Looming rate cuts and policy changes fuel grassroots effort
Wechsler The threat of future funding cuts, added taxes, stricter provider network rules and reduced quality bonuses have spurred new efforts by insurers to highlight the value of Medicare Advantage (MA) plans to legislators and policy makers. This strategy succeeded last spring in pressuring the Centers for Medicare and Medicaid Services (CMS) to back off on some of the proposed reductions in payments to MA plans for 2015. But the potential for even more sweeping program changes has expanded industry efforts to seek broader support for private Medicare plans.
Insurers are encouraging seniors to send pro-MA messages to members of Congress running for re-election in the November mid-term elections. The Coalition for Medicare Choices, established by America’s Health Insurance Plans (AHIP), is praising MA backers, while putting pressure on legislators that back Obama administration efforts to implement the $200 billion in funding cuts (over 10 years) authorized by the Affordable Care Act (ACA).
MA plans have gained popularity in recent years, now offering lower premiums and added benefits to more than 15 million enrollees (30% of Medicare patients). Plans emphasize that they provide added value to seniors through more coordinated care of chronic conditions and preventive services.
Uncertainty over future funding makes it difficult for insurers to make long-term investments in the program. The scheduled expiration of the CMS Star rating demonstration will further reduce plan payments, while an added tax on health plans implemented this year will boost the cost of MA
coverage by $3,590 per enrollee over 10 years. Changes in the CMS risk adjustment model also may reduce reimbursement for certain treatments for chronic conditions.
The potential for avoiding significant Medicare rate cuts in the coming year was bolstered by the recent good news from the Medicare Trustees on the program’s improved financial picture. The Trustees’ annual report, released in August, indicated that the slower rise in healthcare spending postpones by several years (until 2030) when Medicare runs into serious financial difficulties. This year’s estimate is more credible, as the analysts assumed that Congress will never implement authorized reductions in doctor payments.
Insurers are quick to claim some credit for the spending slowdown, noting that better care management keeps patients out of hospitals and avoids ineffective treatment.
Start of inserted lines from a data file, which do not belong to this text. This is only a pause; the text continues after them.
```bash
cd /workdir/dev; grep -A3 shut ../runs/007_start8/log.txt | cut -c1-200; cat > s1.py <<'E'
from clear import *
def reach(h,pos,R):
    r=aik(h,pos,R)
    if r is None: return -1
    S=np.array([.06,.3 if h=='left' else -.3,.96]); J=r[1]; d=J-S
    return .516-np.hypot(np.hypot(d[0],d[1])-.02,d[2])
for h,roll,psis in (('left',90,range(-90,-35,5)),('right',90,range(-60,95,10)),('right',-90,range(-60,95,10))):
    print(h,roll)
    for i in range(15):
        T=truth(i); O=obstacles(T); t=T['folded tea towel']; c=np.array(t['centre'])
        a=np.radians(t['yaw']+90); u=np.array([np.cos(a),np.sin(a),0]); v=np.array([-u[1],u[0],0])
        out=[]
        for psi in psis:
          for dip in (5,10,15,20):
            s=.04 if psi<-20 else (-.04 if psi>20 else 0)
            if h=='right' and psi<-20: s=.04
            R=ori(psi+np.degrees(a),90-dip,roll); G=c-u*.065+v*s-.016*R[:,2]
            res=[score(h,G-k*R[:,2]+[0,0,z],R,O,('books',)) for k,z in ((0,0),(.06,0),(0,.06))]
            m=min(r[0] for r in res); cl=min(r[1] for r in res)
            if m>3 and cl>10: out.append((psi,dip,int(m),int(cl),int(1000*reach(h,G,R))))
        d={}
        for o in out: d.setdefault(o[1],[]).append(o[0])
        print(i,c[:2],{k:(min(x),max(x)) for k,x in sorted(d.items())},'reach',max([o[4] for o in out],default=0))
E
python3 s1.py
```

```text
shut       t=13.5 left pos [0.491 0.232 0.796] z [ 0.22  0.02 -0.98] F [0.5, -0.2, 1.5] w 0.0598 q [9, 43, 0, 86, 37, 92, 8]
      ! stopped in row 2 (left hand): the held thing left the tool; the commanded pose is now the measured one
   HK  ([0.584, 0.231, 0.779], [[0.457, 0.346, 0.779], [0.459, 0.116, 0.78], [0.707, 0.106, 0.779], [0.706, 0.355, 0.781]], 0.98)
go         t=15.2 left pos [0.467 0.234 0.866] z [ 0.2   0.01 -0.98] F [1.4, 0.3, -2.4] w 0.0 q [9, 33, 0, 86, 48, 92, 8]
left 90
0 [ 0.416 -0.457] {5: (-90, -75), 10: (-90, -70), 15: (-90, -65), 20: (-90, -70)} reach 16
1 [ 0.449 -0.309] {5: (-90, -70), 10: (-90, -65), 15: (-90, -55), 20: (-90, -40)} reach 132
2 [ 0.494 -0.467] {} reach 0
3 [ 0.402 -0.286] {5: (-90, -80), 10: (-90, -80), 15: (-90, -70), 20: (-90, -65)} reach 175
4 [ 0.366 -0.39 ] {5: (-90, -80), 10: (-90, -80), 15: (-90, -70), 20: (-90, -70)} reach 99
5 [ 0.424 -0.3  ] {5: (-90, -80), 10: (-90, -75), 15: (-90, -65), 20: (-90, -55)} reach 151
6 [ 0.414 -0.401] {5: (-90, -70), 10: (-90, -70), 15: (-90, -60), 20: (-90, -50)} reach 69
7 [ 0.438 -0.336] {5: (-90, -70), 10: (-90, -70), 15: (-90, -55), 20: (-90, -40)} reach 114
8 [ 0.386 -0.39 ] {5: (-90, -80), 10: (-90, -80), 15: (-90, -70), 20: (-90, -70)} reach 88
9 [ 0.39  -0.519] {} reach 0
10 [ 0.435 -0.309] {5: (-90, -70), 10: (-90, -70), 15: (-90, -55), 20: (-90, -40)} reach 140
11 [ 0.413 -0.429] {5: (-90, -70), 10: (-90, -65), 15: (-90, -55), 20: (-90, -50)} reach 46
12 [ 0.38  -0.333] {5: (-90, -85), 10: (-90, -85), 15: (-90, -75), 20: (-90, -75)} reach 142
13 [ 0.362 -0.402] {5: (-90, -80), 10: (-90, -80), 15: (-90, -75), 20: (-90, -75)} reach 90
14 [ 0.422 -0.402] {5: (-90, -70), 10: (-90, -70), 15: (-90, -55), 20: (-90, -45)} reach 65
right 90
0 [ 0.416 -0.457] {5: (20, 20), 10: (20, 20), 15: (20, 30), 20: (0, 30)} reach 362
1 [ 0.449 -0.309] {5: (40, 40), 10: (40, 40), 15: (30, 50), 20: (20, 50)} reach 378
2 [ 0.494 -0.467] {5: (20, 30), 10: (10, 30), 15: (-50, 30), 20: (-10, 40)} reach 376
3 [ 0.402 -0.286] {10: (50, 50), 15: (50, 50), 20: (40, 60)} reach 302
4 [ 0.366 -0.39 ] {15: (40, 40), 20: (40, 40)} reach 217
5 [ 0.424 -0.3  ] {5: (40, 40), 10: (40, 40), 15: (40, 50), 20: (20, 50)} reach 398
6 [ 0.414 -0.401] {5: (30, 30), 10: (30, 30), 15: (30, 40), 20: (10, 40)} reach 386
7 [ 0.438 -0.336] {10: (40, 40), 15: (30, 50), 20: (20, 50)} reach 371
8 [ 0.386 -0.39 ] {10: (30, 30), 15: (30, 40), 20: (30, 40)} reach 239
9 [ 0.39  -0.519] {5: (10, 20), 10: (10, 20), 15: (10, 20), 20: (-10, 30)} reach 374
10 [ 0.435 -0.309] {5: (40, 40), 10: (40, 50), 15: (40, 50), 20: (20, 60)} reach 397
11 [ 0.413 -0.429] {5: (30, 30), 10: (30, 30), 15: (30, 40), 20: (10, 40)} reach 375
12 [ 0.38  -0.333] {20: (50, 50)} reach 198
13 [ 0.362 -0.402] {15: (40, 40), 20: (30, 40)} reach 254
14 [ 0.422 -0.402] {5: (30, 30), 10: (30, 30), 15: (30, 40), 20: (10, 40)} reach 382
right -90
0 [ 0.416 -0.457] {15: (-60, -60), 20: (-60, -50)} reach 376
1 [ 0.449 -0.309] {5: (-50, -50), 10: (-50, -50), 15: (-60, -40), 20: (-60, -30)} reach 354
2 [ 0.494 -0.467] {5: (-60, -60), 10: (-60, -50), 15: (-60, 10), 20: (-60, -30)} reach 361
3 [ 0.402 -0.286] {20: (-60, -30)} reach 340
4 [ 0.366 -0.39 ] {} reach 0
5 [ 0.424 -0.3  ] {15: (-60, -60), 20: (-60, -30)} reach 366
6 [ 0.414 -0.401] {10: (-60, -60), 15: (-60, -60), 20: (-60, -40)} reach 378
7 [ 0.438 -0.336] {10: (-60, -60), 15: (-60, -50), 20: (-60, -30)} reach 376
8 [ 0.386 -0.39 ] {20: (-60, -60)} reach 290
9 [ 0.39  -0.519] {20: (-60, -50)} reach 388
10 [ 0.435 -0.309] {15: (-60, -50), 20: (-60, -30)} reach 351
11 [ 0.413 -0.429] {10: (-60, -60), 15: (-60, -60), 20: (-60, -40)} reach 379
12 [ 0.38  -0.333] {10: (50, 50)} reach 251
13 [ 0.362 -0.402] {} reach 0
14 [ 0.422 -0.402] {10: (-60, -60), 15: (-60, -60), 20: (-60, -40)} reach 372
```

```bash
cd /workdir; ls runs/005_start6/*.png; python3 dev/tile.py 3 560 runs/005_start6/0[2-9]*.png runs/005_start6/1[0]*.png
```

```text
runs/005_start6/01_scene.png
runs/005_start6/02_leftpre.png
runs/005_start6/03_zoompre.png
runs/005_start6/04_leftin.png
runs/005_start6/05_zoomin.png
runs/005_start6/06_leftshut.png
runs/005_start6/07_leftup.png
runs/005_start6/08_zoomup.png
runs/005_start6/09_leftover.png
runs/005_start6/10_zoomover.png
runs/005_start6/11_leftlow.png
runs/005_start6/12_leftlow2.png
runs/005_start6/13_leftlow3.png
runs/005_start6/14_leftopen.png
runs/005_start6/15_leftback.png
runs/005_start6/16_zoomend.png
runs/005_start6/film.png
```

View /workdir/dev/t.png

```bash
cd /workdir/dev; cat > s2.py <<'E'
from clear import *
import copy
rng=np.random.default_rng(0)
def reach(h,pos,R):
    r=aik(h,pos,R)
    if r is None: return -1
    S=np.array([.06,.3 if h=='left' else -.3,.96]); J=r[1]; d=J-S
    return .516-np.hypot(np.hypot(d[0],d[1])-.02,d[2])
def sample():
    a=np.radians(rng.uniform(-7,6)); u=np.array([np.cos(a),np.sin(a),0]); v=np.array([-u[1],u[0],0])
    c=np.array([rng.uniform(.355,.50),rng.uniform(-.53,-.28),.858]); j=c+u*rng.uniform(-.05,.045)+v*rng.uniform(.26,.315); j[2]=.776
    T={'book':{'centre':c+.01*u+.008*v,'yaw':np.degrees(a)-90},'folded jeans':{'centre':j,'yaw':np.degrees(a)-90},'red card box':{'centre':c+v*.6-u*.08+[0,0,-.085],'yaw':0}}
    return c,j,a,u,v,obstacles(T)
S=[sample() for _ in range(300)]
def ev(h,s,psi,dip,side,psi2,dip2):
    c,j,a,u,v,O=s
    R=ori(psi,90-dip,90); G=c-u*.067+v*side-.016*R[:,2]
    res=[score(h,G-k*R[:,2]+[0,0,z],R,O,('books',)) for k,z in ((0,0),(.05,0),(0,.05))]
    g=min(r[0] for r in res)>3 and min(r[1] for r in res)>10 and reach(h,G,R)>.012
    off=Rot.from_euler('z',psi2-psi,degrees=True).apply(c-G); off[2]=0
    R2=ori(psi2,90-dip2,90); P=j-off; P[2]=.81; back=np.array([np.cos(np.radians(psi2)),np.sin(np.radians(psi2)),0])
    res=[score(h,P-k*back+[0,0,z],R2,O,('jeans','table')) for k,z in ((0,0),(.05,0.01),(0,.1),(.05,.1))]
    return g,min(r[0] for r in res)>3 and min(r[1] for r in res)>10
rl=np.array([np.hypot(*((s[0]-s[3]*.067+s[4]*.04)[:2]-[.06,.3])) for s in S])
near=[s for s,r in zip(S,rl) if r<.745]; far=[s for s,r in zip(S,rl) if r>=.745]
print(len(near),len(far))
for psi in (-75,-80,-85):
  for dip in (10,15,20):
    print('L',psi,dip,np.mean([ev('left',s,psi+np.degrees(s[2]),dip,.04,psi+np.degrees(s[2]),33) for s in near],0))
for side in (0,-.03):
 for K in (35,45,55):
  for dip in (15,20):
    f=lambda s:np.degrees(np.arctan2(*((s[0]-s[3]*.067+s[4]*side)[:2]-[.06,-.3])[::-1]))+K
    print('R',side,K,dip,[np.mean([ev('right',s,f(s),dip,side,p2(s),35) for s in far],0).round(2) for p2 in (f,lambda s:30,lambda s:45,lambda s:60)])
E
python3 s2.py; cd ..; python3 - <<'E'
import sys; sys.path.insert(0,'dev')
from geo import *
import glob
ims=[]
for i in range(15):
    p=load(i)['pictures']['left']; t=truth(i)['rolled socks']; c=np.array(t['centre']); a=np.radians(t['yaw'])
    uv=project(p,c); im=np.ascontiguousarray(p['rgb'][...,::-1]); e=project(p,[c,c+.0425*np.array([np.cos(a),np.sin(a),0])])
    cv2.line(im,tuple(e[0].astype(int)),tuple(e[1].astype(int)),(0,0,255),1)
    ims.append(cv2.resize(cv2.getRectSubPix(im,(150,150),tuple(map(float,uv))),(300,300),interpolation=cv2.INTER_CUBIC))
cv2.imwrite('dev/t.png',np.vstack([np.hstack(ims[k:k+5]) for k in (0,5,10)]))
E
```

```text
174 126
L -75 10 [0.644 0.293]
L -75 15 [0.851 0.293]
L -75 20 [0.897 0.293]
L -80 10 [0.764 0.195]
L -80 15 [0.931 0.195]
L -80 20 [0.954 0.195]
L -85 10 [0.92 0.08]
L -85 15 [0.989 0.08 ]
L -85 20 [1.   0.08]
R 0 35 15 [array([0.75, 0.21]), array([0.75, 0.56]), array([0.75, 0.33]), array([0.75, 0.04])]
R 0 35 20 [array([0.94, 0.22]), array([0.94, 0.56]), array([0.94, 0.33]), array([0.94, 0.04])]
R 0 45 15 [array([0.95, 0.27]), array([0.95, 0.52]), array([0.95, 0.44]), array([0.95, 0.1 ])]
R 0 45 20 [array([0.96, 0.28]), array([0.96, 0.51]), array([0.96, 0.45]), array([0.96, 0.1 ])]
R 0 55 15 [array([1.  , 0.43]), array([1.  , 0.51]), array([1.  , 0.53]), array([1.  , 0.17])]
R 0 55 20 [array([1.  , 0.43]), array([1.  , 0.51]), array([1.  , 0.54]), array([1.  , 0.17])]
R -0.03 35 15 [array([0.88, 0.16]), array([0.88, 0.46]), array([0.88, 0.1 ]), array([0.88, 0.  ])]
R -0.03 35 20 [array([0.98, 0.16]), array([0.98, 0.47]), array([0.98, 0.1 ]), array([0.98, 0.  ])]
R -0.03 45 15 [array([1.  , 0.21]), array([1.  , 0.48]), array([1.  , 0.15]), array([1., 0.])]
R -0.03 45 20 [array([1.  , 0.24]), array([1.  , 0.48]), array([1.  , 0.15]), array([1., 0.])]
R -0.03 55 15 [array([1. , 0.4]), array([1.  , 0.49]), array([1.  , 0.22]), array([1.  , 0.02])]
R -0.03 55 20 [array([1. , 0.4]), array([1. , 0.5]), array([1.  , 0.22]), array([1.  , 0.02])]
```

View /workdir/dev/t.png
Yet, most analysts point out that Medicare still faces a significant funding shortfall in the near future, and that serious action is needed to salvage the program. Republicans have proposed to shift Medicare entirely to private plans; Democrats prefer rate reform for plans and providers and tighter program regulation to prevent fraud and abuse.
At a hearing in August before the House Ways and Means Committee, insurers emphasized the valuable services that MA plans provide to minorities and low-income seniors. The industry also called for greater transparency and more input in the complex CMS process for calculating MA rates.
A number of controversies cloud the program. Recent analysis by Health and Human Services experts criticizes MA plans for overstating the ill health of members in order to boost CMS payments. A hot issue is whether “high-value provider networks” ensure quality care while enabling plans to control costs-or harm patients by denying them access to desired providers. The debate will not be resolved any time soon, providing an opportunity for insurers to further demonstrate the value of private Medicare plans.